Measuring the Heterogeneity of Treatment Effects with Multilevel Observational Data
Multilevel latent class analysis and mixture propensity score models have been implemented to account for heterogeneous selection mechanisms and for proper causal inference with observational multilevel data (Kim & Steiner in Quantitative Psychology Research. Springer, Cham, pp. 293–306, 2015). The scenarios imply the existence of multiple selection classes, and if class membership is unknown, homogeneous classes can be usually identified via multilevel logistic latent class models. Although latent class random-effects logistic models are frequently used, linear models and fixed-effects models can be alternatives for identifying multiple selection classes and estimating class-specific treatment effects (Kim & Suk in Specifying Multilevel Mixture Models in Propensity Score Analysis. International Meeting of Psychometric Society, New York, 2018). Using the Korea TIMSS 2015 eighth-grade student data, this study examined the potentially heterogeneous treatment effects of private science lessons by inspecting multiple selection classes (e.g., different motivations to receive the lessons) using four types of selection models: random-effects logistic, random-effects linear, fixed-effects logistic, and fixed-effects linear models. Implications of identifying selection classes in casual inference with multilevel assessment data are discussed.

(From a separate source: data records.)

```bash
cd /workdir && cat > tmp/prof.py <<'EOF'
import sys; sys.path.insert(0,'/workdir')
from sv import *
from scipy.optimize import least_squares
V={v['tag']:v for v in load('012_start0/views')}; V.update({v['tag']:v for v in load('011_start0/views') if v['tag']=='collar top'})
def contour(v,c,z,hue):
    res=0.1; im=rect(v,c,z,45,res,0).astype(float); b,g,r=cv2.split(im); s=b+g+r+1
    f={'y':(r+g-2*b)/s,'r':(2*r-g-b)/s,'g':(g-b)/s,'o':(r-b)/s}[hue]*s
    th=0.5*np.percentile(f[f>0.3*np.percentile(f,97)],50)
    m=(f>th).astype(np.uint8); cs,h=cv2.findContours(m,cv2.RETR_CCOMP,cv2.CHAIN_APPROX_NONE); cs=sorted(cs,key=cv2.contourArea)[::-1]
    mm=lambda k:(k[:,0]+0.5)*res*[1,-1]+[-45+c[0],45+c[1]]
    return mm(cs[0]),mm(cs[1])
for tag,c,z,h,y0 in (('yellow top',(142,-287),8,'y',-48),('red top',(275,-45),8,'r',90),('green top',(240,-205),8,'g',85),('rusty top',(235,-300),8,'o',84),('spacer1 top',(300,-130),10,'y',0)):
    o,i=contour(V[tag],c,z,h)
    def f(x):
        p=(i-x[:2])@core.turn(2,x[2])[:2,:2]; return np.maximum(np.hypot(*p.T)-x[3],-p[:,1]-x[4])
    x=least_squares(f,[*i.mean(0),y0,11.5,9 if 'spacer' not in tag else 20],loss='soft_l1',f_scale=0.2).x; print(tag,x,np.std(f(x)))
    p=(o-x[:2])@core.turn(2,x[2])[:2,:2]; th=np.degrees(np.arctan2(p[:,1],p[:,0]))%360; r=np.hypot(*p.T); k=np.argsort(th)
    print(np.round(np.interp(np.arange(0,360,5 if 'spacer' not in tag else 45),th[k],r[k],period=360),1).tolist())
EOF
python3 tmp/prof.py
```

KeywordsCausal inference Multilevel propensity score matching Finite mixture modeling Latent class analysis Selection bias Balancing scores Heterogeneous selection processes Heterogeneous treatment effects Hierarchical linear modeling
Support for this research was provided by the Office of the Vice Chancellor for Research and Graduate Education at the University of Wisconsin–Madison with funding from the Wisconsin Alumni Research Foundation.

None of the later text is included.